C Libraries, what are they and how to use them

A library is just a file packaging some common functionality. In other words it is just a piece of code, i.e functions and variables, that you’ve grouped together because you thought it a good idea to reuse it for more then one application. Just like a book in a normal library. you need to learn something about a precise subject you go to pick a book about this topic. Note that libraries are not executable files and therefore cannot do much on their own. Indeed you need to find a way to add them to some existing code in order to use their functionalities.

You have two types of libraries (two ways of adding code), static and dynamic (also called shared) libraries.

Static Libraries

Static libraries are added at compile time, meaning that the code in the library is added to the existing code during compilation. It is simply copied and pasted at the top of the existing code in order to be used. Not all the code in the library but just what’s needed by the program. Imagine you have a library called libmymath.a and you have two functions on it, add and sub . If you are only using add, the code of sub will never be copied to the final application. Therefore the code of add is part of the newly created application.

How to create a static library?

First you need to package you c files containing your functions into object files (binaries) by running the following gcc command.

$ gcc -c myfile.c

And the result is an object file called myfile.o you can change the name of the destination file as per the following naming convention like so.

$ gcc -c myfile.c -o util_myfile.o

Once you’ve turned all of your functionalities into .o files you can create your static library using a program called ar for archiver. Note that it is also a convention to prepend your filename with the term lib .

$ ar rc libutil.a util_file.o util_net.o util_math.o

How to use your static library?

The resulting .a file can then be added to your application.

$ gcc main.o -L . -l util -o prog

Note that we need to use the object version of the main application file not an already fully compiled file and linking -l the library called util in the current directory -L . . Also note that we need to strip util from its prefix lib and extension .a .

To speed up the look up process you can index your library by using another utility called ranlib on your newly created library.

Dynamic Libraries

Unlike static libraries dynamic libraries are not package with the application code and are requested at run time. Therefore they can be shared between different applications.

How to create a dynamic library?

The first step is very similar to a static library but with a key difference. Same as for a static library you need to package your functionality as object files but you give them the -fpic flag to give them a relative address in memory. This is needed because the library will be used by more then one file as it is shared.

$ gcc -fpic -c util_myfile.c

Also note that a shared library is not an archive. Because it is shared it has a different format and can be create with gcc directly using the -shared flag.

gcc -shared libutil.so util_myfile.o util_myotherfile.o

Since the shared library is not an archive it doesn’t have a .a extension but a .so one.

How to use your dynamic library?

The next step is the same as for the static library

gcc main.o -L. -lutil -o prog

but you’ve linked a different type of library which as we’ve mentioned before won’t get added to the code at compilation time.
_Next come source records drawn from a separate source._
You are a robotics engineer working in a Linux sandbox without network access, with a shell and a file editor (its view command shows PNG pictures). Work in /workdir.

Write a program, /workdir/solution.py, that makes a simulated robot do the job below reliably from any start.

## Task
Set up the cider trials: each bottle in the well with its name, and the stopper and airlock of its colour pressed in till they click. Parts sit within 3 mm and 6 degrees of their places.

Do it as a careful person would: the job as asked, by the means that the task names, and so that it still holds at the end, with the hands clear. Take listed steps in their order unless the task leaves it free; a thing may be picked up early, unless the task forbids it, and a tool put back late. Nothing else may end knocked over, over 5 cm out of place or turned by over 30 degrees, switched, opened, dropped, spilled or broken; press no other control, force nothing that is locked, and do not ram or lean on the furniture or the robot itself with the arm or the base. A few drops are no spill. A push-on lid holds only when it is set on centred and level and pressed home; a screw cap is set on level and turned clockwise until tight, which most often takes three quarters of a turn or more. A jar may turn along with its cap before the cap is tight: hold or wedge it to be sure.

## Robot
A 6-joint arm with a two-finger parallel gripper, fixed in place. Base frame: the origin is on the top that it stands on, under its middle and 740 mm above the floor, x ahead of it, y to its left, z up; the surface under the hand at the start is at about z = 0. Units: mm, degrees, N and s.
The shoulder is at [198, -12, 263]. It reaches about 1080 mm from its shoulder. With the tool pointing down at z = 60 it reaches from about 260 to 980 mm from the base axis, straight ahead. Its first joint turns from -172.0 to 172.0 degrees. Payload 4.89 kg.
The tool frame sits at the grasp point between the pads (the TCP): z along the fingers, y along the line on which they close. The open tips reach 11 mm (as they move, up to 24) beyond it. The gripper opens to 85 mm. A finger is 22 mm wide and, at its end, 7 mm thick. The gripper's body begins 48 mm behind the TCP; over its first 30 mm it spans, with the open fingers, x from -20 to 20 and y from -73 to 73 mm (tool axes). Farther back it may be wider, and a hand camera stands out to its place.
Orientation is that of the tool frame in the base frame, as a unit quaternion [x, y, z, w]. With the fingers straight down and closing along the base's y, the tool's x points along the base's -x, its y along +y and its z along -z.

Therefore you need to specify the path to the library in order for it to be used by different applications.

$ LD_LIBRARY_PATH=/full/path/to/library/directory
$ export LD_LIBRARY_PATH

Summary of static vs dynamic libraries which should you use?

Well it all depends on the use case. Static and Dynamic have their pros and cons.

Static

pros:

• Executables can load faster, because symbol resolution already took place at compile time.
• No dependencies, all the code needed is packed with the application.

cons:

• Executables can get really big therefore slow.
• Executables cannot be updated without relinking.

Dynamic

pros:

• If an .so is already loaded, the executable may load faster, because it is a smaller file.
• The code in the library only need to be loaded once (interesting when shared across lots of executables)
• Executables can be updated without relinking.

cons:

• All library must be loaded even if a small part of it is required
• Executables can be broken if the library is being updated.